Hij kijkt Elsa aan, vraagt haar met zijn ogen wat hij moet doen. Ze haalt haar schouders op.
Dan zegt de vrouw weer iets. ‘Ruim een half jaar geleden heeft mijn broer zelfmoord gepleegd. Het verhaal vertelt min of meer zoals ik denk dat zijn laatste dag verlopen is. Ik denk eigenlijk dat ik het heb geschreven, als onderdeel van mijn verwerkingsproces.
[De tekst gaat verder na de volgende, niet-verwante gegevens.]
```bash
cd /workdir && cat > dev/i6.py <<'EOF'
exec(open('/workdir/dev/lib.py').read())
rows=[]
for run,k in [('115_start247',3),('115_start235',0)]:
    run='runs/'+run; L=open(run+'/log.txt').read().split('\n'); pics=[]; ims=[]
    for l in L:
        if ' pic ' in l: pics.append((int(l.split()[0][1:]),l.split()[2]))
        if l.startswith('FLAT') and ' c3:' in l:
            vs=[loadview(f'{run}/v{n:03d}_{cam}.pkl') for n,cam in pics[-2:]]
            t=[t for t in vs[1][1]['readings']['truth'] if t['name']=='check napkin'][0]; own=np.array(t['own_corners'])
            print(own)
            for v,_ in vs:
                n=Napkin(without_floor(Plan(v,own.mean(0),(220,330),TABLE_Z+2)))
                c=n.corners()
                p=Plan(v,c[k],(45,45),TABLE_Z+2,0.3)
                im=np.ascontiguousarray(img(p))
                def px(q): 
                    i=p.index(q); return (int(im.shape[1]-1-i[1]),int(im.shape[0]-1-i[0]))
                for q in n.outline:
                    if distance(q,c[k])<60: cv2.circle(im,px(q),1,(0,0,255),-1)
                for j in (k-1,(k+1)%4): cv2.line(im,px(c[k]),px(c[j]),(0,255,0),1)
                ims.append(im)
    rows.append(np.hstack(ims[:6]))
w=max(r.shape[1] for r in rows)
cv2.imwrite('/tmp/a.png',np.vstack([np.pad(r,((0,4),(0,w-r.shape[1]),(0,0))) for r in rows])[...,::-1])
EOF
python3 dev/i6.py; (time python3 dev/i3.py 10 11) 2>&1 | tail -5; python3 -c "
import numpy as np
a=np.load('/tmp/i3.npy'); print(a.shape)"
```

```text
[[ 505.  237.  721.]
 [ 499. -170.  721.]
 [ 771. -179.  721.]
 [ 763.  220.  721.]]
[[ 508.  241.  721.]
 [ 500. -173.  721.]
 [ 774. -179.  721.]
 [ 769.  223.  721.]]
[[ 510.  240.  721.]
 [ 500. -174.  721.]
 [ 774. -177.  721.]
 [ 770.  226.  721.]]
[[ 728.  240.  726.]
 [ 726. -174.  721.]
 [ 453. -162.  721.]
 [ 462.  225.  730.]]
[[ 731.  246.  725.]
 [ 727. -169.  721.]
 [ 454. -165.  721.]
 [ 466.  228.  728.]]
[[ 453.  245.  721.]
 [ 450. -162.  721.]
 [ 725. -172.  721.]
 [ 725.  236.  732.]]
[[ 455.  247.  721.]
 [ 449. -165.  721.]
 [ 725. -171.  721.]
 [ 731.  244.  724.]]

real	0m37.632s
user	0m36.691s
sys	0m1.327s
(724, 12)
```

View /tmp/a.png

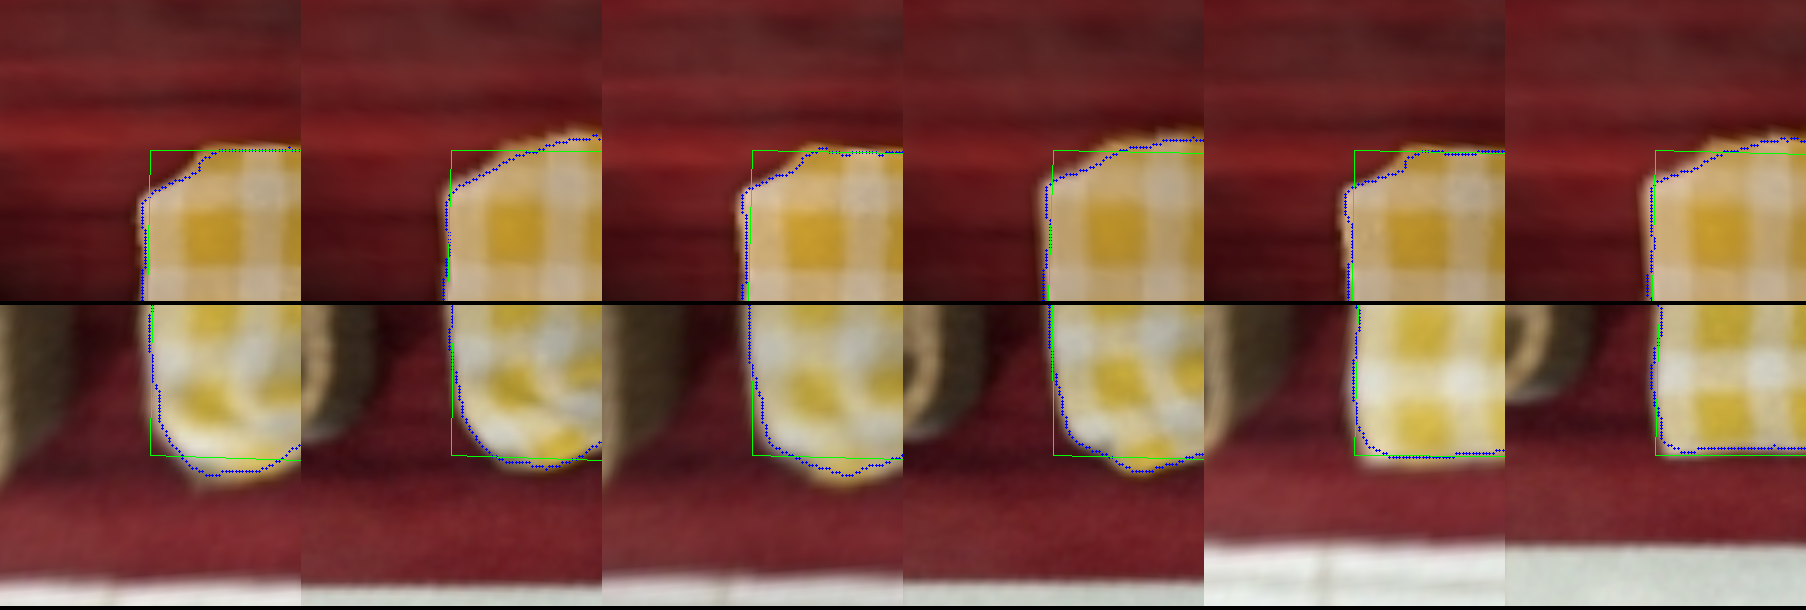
Maar mag ik u wat vragen? Ik vind het namelijk nogal raar, dat u me over mijn verhaal belt, en dat u daar zelfs mijn telefoonnummer voor opzoekt. Waarom doet u dat? Toch niet om me te vragen hoe ik op het idee ben gekomen?’
Hij zegt het meest logische wat in hem opkomt: ‘Nee hoor, dat vroeg ik alleen, omdat ik daar zelf benieuwd naar was. Ik bel, omdat ik u graag persoonlijk wil feliciteren. ‘Afscheidswoord’ is zo levensecht en meeslepend geschreven, dat u deze ronde de prijs voor de beste inzending wint!’